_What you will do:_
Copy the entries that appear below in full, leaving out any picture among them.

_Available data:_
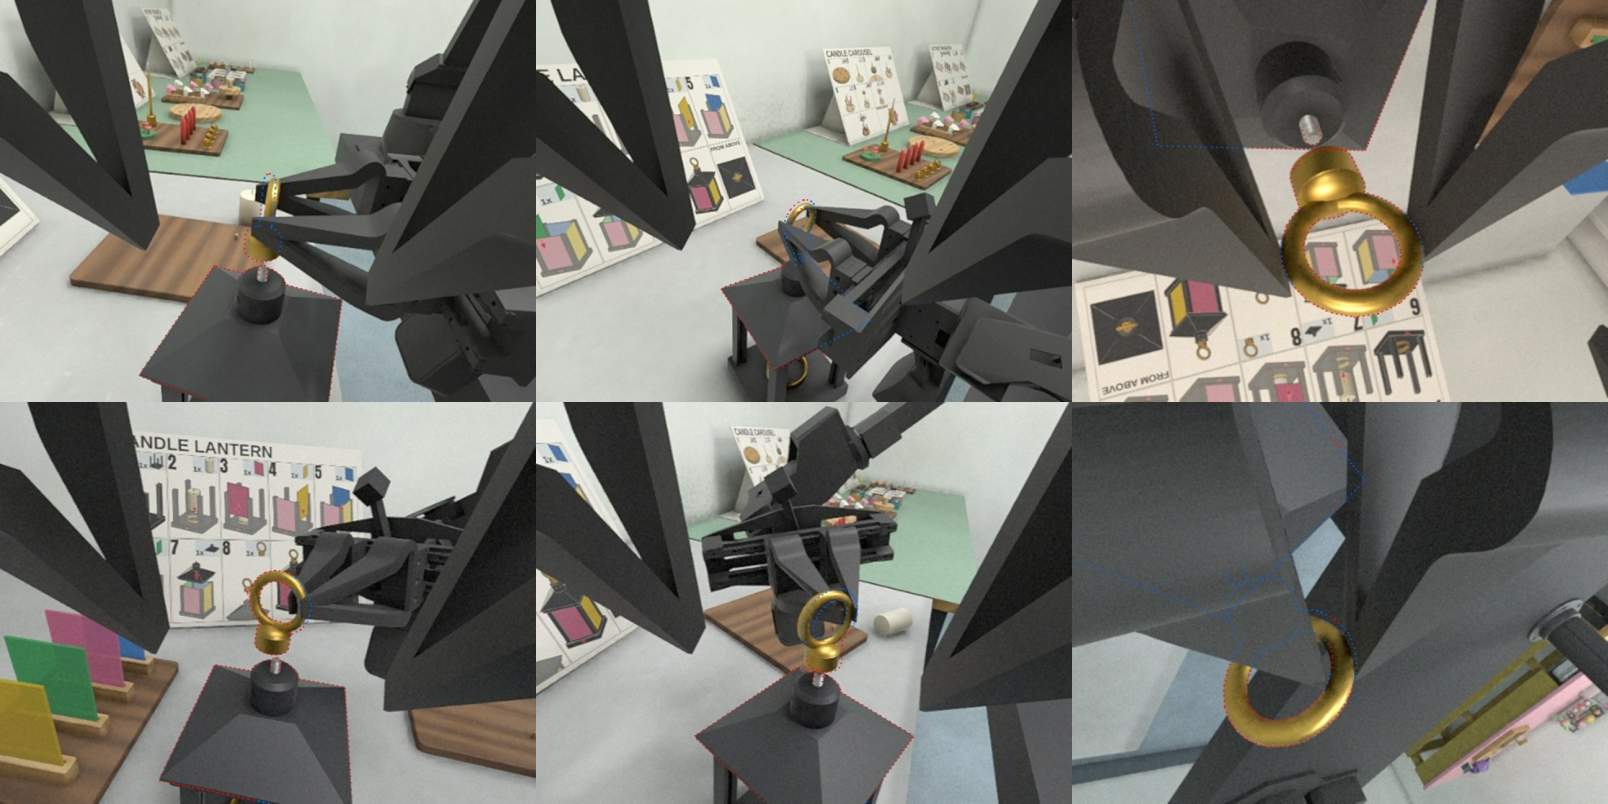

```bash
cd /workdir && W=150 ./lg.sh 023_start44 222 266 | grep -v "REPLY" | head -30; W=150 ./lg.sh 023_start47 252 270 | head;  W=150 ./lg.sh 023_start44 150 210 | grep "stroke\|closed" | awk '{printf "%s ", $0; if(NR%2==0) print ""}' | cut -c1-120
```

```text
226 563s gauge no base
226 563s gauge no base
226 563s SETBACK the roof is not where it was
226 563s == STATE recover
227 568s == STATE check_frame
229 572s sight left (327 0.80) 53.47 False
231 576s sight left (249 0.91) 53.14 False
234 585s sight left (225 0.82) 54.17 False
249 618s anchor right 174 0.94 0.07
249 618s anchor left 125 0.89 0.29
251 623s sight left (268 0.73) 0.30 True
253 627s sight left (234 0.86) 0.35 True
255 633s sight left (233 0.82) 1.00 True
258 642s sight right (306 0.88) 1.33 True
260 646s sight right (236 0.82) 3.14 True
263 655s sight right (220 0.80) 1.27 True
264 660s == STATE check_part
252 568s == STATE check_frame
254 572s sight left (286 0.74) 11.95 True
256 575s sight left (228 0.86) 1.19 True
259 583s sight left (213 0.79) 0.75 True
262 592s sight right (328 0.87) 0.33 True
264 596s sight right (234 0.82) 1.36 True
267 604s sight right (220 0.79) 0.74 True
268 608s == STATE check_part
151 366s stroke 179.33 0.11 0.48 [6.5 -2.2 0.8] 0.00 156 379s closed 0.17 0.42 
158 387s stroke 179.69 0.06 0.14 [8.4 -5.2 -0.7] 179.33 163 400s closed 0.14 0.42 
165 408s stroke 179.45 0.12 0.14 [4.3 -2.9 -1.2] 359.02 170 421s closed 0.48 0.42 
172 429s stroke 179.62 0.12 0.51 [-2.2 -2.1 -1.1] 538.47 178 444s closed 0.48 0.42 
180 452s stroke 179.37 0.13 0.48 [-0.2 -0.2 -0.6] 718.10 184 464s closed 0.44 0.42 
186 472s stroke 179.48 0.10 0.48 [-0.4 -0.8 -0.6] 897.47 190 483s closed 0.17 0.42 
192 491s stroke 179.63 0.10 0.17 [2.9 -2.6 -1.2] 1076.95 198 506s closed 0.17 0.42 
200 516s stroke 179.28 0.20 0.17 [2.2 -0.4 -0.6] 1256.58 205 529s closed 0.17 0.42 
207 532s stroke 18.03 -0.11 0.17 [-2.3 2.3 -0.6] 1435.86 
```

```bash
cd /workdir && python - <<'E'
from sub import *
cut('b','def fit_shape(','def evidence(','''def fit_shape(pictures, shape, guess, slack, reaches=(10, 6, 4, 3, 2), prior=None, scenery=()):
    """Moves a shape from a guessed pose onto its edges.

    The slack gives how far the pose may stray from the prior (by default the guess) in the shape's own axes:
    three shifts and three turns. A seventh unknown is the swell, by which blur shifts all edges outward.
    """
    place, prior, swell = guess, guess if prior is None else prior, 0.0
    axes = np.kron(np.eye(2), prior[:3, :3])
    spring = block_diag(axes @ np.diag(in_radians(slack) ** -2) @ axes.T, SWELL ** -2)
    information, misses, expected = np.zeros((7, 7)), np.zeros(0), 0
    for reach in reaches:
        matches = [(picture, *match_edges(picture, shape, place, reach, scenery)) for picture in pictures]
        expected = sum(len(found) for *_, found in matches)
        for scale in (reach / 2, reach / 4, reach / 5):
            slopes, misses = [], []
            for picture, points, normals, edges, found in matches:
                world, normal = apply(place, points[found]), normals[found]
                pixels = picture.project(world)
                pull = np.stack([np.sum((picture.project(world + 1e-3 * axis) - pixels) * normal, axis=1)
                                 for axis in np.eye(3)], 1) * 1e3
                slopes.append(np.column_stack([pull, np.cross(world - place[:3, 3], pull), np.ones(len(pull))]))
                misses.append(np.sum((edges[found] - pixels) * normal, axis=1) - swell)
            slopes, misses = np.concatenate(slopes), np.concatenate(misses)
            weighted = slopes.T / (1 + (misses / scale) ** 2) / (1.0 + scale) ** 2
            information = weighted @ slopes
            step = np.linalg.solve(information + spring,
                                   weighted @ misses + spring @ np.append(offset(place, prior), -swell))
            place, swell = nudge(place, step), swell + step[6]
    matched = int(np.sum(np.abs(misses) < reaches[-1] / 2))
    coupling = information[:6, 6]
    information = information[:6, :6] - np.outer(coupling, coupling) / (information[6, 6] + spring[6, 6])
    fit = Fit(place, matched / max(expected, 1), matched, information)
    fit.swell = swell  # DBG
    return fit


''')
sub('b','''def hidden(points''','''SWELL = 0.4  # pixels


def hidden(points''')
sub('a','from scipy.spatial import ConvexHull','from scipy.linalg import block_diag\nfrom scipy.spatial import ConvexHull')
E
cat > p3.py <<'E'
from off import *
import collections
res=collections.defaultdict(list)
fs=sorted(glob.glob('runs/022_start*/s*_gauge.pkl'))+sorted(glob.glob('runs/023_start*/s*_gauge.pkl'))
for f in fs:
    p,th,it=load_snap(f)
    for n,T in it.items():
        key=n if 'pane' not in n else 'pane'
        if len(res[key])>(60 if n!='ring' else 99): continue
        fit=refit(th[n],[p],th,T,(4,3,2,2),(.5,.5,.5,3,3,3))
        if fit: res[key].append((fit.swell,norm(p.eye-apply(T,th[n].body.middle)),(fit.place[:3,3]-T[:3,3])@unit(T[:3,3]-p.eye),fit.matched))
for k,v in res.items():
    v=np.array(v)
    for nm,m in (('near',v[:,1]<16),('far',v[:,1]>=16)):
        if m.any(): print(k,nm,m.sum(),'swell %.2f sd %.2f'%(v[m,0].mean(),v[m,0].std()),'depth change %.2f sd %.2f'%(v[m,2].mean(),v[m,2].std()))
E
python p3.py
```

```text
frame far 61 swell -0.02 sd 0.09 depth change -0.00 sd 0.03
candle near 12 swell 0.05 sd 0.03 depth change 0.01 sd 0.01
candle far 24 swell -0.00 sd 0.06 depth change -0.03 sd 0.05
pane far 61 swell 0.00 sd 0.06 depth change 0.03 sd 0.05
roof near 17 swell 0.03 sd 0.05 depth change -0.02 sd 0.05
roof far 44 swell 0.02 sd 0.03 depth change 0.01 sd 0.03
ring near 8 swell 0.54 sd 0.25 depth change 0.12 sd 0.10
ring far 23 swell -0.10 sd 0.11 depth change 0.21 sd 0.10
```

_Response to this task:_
```bash
cd /workdir && W=150 ./lg.sh 023_start44 222 266 | grep -v "REPLY" | head -30; W=150 ./lg.sh 023_start47 252 270 | head;  W=150 ./lg.sh 023_start44 150 210 | grep "stroke\|closed" | awk '{printf "%s ", $0; if(NR%2==0) print ""}' | cut -c1-120
```

```text
226 563s gauge no base
226 563s gauge no base
226 563s SETBACK the roof is not where it was
226 563s == STATE recover
227 568s == STATE check_frame
229 572s sight left (327 0.80) 53.47 False
231 576s sight left (249 0.91) 53.14 False
234 585s sight left (225 0.82) 54.17 False
249 618s anchor right 174 0.94 0.07
249 618s anchor left 125 0.89 0.29
251 623s sight left (268 0.73) 0.30 True
253 627s sight left (234 0.86) 0.35 True
255 633s sight left (233 0.82) 1.00 True
258 642s sight right (306 0.88) 1.33 True
260 646s sight right (236 0.82) 3.14 True
263 655s sight right (220 0.80) 1.27 True
264 660s == STATE check_part
252 568s == STATE check_frame
254 572s sight left (286 0.74) 11.95 True
256 575s sight left (228 0.86) 1.19 True
259 583s sight left (213 0.79) 0.75 True
262 592s sight right (328 0.87) 0.33 True
264 596s sight right (234 0.82) 1.36 True
267 604s sight right (220 0.79) 0.74 True
268 608s == STATE check_part
151 366s stroke 179.33 0.11 0.48 [6.5 -2.2 0.8] 0.00 156 379s closed 0.17 0.42 
158 387s stroke 179.69 0.06 0.14 [8.4 -5.2 -0.7] 179.33 163 400s closed 0.14 0.42 
165 408s stroke 179.45 0.12 0.14 [4.3 -2.9 -1.2] 359.02 170 421s closed 0.48 0.42 
172 429s stroke 179.62 0.12 0.51 [-2.2 -2.1 -1.1] 538.47 178 444s closed 0.48 0.42 
180 452s stroke 179.37 0.13 0.48 [-0.2 -0.2 -0.6] 718.10 184 464s closed 0.44 0.42 
186 472s stroke 179.48 0.10 0.48 [-0.4 -0.8 -0.6] 897.47 190 483s closed 0.17 0.42 
192 491s stroke 179.63 0.10 0.17 [2.9 -2.6 -1.2] 1076.95 198 506s closed 0.17 0.42 
200 516s stroke 179.28 0.20 0.17 [2.2 -0.4 -0.6] 1256.58 205 529s closed 0.17 0.42 
207 532s stroke 18.03 -0.11 0.17 [-2.3 2.3 -0.6] 1435.86 
```

```bash
cd /workdir && python - <<'E'
from sub import *
cut('b','def fit_shape(','def evidence(','''def fit_shape(pictures, shape, guess, slack, reaches=(10, 6, 4, 3, 2), prior=None, scenery=()):
    """Moves a shape from a guessed pose onto its edges.

    The slack gives how far the pose may stray from the prior (by default the guess) in the shape's own axes:
    three shifts and three turns. A seventh unknown is the swell, by which blur shifts all edges outward.
    """
    place, prior, swell = guess, guess if prior is None else prior, 0.0
    axes = np.kron(np.eye(2), prior[:3, :3])
    spring = block_diag(axes @ np.diag(in_radians(slack) ** -2) @ axes.T, SWELL ** -2)
    information, misses, expected = np.zeros((7, 7)), np.zeros(0), 0
    for reach in reaches:
        matches = [(picture, *match_edges(picture, shape, place, reach, scenery)) for picture in pictures]
        expected = sum(len(found) for *_, found in matches)
        for scale in (reach / 2, reach / 4, reach / 5):
            slopes, misses = [], []
            for picture, points, normals, edges, found in matches:
                world, normal = apply(place, points[found]), normals[found]
                pixels = picture.project(world)
                pull = np.stack([np.sum((picture.project(world + 1e-3 * axis) - pixels) * normal, axis=1)
                                 for axis in np.eye(3)], 1) * 1e3
                slopes.append(np.column_stack([pull, np.cross(world - place[:3, 3], pull), np.ones(len(pull))]))
                misses.append(np.sum((edges[found] - pixels) * normal, axis=1) - swell)
            slopes, misses = np.concatenate(slopes), np.concatenate(misses)
            weighted = slopes.T / (1 + (misses / scale) ** 2) / (1.0 + scale) ** 2
            information = weighted @ slopes
            step = np.linalg.solve(information + spring,
                                   weighted @ misses + spring @ np.append(offset(place, prior), -swell))
            place, swell = nudge(place, step), swell + step[6]
    matched = int(np.sum(np.abs(misses) < reaches[-1] / 2))
    coupling = information[:6, 6]
    information = information[:6, :6] - np.outer(coupling, coupling) / (information[6, 6] + spring[6, 6])
    fit = Fit(place, matched / max(expected, 1), matched, information)
    fit.swell = swell  # DBG
    return fit


''')
sub('b','''def hidden(points''','''SWELL = 0.4  # pixels


def hidden(points''')
sub('a','from scipy.spatial import ConvexHull','from scipy.linalg import block_diag\nfrom scipy.spatial import ConvexHull')
E
cat > p3.py <<'E'
from off import *
import collections
res=collections.defaultdict(list)
fs=sorted(glob.glob('runs/022_start*/s*_gauge.pkl'))+sorted(glob.glob('runs/023_start*/s*_gauge.pkl'))
for f in fs:
    p,th,it=load_snap(f)
    for n,T in it.items():
        key=n if 'pane' not in n else 'pane'
        if len(res[key])>(60 if n!='ring' else 99): continue
        fit=refit(th[n],[p],th,T,(4,3,2,2),(.5,.5,.5,3,3,3))
        if fit: res[key].append((fit.swell,norm(p.eye-apply(T,th[n].body.middle)),(fit.place[:3,3]-T[:3,3])@unit(T[:3,3]-p.eye),fit.matched))
for k,v in res.items():
    v=np.array(v)
    for nm,m in (('near',v[:,1]<16),('far',v[:,1]>=16)):
        if m.any(): print(k,nm,m.sum(),'swell %.2f sd %.2f'%(v[m,0].mean(),v[m,0].std()),'depth change %.2f sd %.2f'%(v[m,2].mean(),v[m,2].std()))
E
python p3.py
```

```text
frame far 61 swell -0.02 sd 0.09 depth change -0.00 sd 0.03
candle near 12 swell 0.05 sd 0.03 depth change 0.01 sd 0.01
candle far 24 swell -0.00 sd 0.06 depth change -0.03 sd 0.05
pane far 61 swell 0.00 sd 0.06 depth change 0.03 sd 0.05
roof near 17 swell 0.03 sd 0.05 depth change -0.02 sd 0.05
roof far 44 swell 0.02 sd 0.03 depth change 0.01 sd 0.03
ring near 8 swell 0.54 sd 0.25 depth change 0.12 sd 0.10
ring far 23 swell -0.10 sd 0.11 depth change 0.21 sd 0.10
```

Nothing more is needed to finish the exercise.